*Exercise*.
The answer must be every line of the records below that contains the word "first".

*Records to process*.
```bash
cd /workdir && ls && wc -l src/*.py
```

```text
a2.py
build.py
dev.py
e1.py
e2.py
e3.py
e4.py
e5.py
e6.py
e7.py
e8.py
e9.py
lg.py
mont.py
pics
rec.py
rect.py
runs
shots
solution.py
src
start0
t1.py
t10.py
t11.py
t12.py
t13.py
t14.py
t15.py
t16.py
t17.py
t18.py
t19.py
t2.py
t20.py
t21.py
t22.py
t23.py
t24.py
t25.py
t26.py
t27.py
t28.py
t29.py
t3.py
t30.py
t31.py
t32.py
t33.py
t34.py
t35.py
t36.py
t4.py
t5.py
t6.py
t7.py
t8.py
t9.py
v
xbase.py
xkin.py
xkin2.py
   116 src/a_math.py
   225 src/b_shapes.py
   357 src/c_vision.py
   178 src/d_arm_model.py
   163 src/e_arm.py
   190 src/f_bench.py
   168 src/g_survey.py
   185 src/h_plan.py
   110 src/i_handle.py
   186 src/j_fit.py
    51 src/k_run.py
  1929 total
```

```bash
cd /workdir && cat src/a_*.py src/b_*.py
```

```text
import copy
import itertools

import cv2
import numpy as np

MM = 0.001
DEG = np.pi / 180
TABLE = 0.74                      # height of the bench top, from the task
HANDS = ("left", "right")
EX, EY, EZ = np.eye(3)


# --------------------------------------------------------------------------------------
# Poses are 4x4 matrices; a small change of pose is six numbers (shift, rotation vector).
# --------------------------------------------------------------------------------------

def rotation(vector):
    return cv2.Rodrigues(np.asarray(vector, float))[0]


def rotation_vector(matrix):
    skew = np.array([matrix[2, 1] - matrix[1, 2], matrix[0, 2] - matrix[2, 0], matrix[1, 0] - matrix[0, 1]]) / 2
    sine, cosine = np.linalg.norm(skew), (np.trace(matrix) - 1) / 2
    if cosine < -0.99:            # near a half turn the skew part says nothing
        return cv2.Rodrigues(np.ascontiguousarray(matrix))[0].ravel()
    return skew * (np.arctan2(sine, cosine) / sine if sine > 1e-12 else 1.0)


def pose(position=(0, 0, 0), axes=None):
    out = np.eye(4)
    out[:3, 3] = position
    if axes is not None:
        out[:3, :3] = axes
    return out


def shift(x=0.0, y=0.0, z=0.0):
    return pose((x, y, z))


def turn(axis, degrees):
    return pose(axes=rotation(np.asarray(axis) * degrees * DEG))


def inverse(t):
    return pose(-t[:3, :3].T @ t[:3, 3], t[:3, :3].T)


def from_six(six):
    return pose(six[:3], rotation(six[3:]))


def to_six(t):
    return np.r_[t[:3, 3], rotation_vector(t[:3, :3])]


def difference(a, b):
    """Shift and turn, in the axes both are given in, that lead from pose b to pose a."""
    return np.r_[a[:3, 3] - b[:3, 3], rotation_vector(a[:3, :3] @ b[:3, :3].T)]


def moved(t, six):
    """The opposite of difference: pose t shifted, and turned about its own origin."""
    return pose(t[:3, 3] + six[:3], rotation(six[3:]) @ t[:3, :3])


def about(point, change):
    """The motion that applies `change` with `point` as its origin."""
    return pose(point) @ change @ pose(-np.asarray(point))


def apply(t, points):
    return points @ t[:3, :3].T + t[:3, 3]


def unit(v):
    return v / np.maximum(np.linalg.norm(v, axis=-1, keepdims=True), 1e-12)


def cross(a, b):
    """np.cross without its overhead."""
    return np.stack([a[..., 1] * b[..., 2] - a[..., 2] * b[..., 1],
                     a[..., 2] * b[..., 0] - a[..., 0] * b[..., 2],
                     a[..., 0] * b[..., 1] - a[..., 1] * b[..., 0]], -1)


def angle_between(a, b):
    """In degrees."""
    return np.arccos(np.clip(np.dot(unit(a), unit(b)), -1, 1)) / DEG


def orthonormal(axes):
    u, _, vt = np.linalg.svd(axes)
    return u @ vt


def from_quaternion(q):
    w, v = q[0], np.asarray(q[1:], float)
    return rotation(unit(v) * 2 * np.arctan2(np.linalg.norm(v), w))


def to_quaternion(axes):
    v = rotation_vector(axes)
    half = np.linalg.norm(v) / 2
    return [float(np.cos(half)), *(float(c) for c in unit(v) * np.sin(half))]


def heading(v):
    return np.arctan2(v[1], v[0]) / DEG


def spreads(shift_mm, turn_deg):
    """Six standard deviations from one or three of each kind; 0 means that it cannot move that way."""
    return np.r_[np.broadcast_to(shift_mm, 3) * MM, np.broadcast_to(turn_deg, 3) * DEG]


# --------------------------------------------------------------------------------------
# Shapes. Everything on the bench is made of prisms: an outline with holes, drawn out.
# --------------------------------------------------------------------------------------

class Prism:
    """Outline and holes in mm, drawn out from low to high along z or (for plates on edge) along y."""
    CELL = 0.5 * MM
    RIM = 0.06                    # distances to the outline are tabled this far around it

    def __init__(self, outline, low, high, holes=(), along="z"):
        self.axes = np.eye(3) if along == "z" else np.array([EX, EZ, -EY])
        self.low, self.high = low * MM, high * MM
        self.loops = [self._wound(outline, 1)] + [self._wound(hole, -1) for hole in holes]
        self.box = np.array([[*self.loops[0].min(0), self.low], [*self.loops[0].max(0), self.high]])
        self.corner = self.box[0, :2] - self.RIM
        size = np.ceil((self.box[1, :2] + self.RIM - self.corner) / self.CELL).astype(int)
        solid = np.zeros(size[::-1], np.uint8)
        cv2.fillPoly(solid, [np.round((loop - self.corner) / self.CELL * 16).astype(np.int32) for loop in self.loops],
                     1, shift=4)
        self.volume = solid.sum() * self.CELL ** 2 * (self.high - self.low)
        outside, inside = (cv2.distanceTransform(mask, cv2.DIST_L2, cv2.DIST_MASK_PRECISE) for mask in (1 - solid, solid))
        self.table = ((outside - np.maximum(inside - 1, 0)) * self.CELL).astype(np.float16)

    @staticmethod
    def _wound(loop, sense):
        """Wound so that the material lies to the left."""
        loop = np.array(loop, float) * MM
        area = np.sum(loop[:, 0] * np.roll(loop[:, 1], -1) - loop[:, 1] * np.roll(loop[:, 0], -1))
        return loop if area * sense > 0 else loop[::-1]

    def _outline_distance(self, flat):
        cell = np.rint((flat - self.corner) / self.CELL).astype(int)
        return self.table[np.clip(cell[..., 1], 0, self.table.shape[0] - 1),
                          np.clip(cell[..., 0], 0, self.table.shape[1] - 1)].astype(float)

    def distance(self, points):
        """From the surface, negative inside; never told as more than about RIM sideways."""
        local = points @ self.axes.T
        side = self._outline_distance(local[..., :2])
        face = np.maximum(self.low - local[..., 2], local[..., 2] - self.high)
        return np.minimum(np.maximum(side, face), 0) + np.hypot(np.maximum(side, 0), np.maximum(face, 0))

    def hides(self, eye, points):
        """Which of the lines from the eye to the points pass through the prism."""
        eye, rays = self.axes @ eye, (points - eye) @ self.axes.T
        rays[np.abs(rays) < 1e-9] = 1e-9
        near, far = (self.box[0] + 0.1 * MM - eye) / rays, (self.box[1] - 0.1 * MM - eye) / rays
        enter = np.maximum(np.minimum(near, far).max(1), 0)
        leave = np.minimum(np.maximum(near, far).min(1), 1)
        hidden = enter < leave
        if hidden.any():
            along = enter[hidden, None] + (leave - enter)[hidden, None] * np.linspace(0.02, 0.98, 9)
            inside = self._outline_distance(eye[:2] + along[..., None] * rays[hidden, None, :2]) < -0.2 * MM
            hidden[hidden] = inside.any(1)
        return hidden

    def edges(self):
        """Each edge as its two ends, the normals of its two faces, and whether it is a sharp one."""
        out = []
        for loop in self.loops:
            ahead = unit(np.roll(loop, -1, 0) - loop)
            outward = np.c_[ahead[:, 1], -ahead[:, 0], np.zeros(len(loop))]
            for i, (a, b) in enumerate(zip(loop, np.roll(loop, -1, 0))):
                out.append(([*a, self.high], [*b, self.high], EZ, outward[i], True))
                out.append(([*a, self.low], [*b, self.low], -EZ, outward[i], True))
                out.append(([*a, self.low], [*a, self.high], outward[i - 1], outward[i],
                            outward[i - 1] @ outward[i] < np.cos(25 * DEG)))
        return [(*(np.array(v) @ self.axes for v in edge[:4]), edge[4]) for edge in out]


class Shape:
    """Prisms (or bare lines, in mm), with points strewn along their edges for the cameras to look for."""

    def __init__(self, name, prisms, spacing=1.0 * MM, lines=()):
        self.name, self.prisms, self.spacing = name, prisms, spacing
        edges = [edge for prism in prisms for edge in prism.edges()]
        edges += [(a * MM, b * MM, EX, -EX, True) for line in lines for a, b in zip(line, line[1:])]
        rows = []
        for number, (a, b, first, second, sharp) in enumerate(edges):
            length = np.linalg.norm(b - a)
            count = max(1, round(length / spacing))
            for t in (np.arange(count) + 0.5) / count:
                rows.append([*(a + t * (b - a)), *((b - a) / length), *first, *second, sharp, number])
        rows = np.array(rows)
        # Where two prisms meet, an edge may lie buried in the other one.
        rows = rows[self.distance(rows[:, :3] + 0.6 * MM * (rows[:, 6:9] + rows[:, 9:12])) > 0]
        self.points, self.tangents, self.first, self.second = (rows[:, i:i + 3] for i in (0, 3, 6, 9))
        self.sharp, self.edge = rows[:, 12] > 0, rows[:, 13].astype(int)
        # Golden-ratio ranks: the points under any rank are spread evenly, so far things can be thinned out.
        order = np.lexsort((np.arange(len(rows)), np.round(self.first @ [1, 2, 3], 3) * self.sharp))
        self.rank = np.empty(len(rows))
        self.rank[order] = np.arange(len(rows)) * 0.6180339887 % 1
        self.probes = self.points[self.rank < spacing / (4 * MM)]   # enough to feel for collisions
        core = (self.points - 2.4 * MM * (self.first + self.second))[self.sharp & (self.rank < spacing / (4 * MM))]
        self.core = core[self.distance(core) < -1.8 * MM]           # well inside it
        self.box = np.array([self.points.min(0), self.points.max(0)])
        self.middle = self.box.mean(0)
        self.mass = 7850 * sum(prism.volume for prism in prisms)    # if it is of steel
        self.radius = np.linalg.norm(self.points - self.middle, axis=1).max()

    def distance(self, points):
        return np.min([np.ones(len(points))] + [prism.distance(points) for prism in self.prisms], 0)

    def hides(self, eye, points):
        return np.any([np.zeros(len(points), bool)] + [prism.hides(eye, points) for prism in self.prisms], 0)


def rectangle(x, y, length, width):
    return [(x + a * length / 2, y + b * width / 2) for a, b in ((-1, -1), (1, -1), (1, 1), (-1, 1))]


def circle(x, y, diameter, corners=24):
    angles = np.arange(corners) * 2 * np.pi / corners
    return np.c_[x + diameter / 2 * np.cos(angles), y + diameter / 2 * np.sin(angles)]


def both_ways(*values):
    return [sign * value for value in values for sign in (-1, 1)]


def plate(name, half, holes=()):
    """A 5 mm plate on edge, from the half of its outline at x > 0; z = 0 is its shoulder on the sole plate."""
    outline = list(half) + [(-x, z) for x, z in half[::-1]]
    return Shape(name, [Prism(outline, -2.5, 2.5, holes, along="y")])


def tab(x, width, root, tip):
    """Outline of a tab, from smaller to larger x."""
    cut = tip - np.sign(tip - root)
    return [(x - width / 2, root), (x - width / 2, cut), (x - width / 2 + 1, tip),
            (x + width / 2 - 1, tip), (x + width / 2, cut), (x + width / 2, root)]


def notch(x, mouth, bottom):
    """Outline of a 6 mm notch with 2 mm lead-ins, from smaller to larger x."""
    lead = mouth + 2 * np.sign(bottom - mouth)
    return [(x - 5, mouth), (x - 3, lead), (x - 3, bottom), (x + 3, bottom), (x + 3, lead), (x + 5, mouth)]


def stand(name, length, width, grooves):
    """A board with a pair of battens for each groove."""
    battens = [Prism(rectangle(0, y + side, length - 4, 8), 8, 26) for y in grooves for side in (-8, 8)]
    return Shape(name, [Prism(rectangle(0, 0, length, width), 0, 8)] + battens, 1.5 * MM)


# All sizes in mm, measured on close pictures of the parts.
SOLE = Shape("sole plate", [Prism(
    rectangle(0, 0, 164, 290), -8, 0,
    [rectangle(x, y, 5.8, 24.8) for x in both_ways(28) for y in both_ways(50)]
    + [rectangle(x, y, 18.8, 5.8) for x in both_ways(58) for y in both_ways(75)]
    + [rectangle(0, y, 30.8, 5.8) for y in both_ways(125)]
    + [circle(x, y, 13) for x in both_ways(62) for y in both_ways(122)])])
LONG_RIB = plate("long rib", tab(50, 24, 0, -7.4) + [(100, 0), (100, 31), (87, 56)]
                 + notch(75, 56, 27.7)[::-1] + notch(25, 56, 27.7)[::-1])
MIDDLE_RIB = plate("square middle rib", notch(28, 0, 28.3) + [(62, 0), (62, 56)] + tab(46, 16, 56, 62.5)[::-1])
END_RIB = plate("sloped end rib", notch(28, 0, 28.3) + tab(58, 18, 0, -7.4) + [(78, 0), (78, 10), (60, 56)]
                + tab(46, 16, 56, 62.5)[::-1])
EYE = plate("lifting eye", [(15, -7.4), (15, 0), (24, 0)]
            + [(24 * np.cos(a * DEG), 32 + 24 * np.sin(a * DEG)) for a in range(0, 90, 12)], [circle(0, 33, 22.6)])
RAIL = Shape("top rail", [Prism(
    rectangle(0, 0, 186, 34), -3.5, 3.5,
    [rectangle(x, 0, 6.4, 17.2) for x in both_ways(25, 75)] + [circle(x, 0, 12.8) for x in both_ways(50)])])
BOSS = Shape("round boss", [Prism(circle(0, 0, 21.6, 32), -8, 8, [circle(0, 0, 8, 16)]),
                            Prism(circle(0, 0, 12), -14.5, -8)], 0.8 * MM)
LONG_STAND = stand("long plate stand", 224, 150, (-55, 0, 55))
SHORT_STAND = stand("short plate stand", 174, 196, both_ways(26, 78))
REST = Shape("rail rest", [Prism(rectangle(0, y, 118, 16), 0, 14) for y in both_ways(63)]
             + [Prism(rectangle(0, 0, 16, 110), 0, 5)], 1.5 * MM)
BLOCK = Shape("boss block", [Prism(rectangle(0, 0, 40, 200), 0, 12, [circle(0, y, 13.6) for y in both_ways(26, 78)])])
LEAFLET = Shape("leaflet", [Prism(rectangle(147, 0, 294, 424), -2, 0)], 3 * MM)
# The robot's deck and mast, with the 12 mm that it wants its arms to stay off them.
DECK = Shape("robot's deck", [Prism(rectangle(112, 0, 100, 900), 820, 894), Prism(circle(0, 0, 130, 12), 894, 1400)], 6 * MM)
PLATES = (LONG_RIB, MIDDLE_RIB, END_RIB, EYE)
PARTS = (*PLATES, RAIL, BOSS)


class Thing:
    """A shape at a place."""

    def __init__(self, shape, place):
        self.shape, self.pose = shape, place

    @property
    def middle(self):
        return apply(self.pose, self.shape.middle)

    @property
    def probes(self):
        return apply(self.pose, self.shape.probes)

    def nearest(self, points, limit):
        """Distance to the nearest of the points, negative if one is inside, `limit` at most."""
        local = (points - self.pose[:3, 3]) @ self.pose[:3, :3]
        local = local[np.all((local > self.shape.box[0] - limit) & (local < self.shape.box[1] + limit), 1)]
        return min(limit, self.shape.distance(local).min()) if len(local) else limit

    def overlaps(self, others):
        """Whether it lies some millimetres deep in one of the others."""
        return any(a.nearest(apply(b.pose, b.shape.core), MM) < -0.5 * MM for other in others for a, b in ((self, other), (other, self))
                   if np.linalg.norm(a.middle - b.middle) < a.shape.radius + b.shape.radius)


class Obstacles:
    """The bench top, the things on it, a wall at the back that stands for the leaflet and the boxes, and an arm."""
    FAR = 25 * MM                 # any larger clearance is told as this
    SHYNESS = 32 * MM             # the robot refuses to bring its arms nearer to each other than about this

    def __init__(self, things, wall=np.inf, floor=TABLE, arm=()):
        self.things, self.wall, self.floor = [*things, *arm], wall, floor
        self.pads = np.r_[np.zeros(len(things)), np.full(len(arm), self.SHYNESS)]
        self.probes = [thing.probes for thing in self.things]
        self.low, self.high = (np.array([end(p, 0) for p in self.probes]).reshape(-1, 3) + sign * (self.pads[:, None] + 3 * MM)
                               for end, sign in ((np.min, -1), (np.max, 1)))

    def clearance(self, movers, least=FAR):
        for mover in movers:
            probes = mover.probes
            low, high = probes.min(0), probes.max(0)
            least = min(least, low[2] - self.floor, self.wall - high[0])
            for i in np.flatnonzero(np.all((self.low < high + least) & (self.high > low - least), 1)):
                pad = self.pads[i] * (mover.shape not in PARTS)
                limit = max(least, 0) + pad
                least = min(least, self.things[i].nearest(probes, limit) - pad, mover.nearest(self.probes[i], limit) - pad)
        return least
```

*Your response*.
        for number, (a, b, first, second, sharp) in enumerate(edges):
                rows.append([*(a + t * (b - a)), *((b - a) / length), *first, *second, sharp, number])
        self.points, self.tangents, self.first, self.second = (rows[:, i:i + 3] for i in (0, 3, 6, 9))
        order = np.lexsort((np.arange(len(rows)), np.round(self.first @ [1, 2, 3], 3) * self.sharp))
        core = (self.points - 2.4 * MM * (self.first + self.second))[self.sharp & (self.rank < spacing / (4 * MM))]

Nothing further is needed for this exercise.